Certains minéraux présents dans les roches absorbe le dioxyde de carbone. | Jed Owen via Unsplash
Certains minéraux présents dans les roches absorbe le dioxyde de carbone. | Jed Owen via Unsplash

Broyer des rochers, une nouvelle piste pour stocker le CO2

Dispersés dans les champs, certains minéraux pourraient grandement aider l'humanité à sauver son climat.

Sous nos pieds se trouverait une solution viable pour réduire nos émissions de CO2 à l'échelle de la planète, l'un des enjeux majeurs du XXIe siècle afin de limiter le changement climatique.

La poussière de roche, une fois répandue dans les champs agricoles, permettrait d'absorber naturellement des quantités impressionnantes de dioxyde de carbone dans l'atmosphère, selon une étude publiée dans la revue scientifique Nature.

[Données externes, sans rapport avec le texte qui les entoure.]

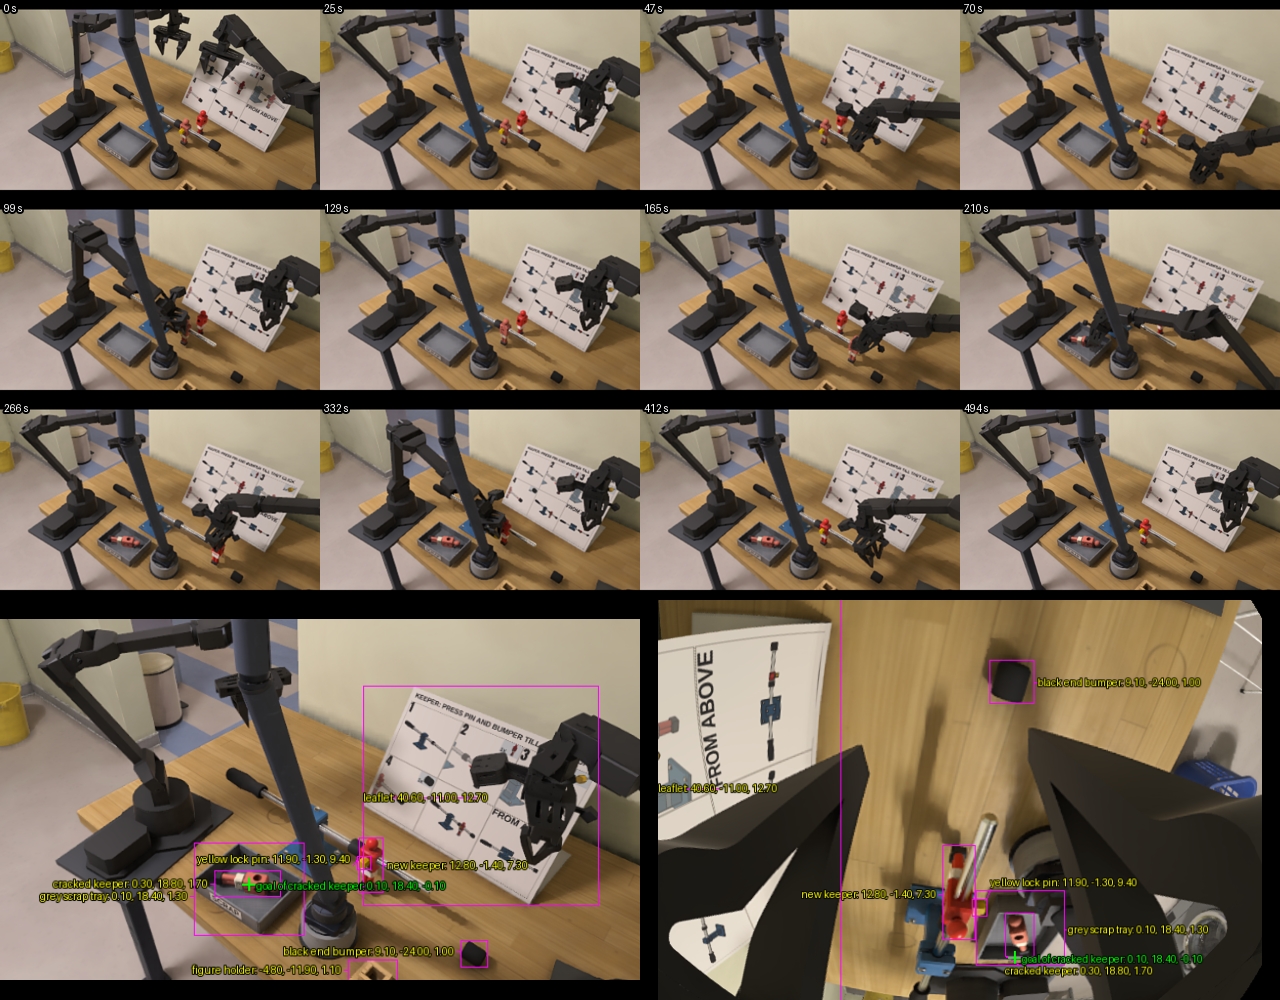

Avec le temps, certains minéraux présents dans les roches, comme le basalte, s'altèrent et absorbe du dioxyde de carbone. Sur des centaines de milliers d'années, ce mécanisme joue un rôle de stabilisateur climatique. C'est cette fonction que des scientifiques souhaitent exploiter, rapporte Ars Technica.

Pour accélérer ce processus et augmenter la surface de contact, les reponsables de l'étude, publiée dans Nature, ont eu l'idée de broyer la roche en micrograins. Une fois réduits en fine poussière, les minéraux concassés sont dispersés dans les champs agricoles. L'avantage est double: en plus d'absorber rapidement le CO2, cet épandage apporterait des nutriments à la terre et permettrait d'augmenter le rendement des cultures.

Un dixième du «budget carbone»

L'étude montre également le potentiel de l'utilisation de cette méthode à l'échelle de la planète. Sans surprise, ceux qui ont le plus à gagner de cette technique sont les trois plus grands émetteurs de dioxyde de carbone de la Terre –la Chine, les États-Unis et l'Inde.

Mais l'humanité toute entière en sortirait gagnante. En tenant compte du climat et de la superficie des terres cultivées, les scientifiques estiment que l'utilisation de poussière de roche pourrait éliminer entre 0,5 et 2 gigatonnes de CO2 par an d'ici à 2050. C'est près d'un dixième du «budget carbone» de l'humanité, la limite de CO2 que nous pouvons émettre sans aggraver le réchauffement climatique, rapporte New Scientist.

Si cette étude ouvre la porte à une nouvelle solution pour lutter contre les émissions de dioxyde de carbone, quelques détails pourraient ralentir son application. Son coût d'application reste encore supérieur à d'autres solutions, comme la plantation d'arbres, et l'utilisation de roche à grande échelle pourrait provoquer une relance de l'exploitation minière, ce qui ne serait pas sans conséquences environnementales.